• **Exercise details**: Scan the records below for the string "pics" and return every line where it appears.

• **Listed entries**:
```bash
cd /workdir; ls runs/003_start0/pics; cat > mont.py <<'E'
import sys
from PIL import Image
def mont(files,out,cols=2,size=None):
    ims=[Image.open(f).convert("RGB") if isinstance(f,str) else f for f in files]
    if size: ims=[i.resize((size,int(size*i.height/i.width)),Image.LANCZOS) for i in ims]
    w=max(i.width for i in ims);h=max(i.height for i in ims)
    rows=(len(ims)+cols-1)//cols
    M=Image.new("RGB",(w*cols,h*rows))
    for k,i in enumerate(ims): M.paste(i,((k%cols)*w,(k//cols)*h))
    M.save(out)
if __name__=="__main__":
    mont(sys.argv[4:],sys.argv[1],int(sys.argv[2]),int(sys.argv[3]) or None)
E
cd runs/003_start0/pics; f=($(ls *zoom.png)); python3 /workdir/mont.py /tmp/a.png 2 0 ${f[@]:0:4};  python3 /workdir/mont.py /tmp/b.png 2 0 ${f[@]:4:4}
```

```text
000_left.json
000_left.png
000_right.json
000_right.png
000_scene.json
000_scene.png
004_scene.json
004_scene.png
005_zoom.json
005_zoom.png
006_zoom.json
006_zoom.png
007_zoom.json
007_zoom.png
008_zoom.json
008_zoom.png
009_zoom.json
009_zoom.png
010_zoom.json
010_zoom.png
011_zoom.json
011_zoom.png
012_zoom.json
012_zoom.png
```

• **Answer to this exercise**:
cd /workdir; ls runs/003_start0/pics; cat > mont.py <<'E'
cd runs/003_start0/pics; f=($(ls *zoom.png)); python3 /workdir/mont.py /tmp/a.png 2 0 ${f[@]:0:4};  python3 /workdir/mont.py /tmp/b.png 2 0 ${f[@]:4:4}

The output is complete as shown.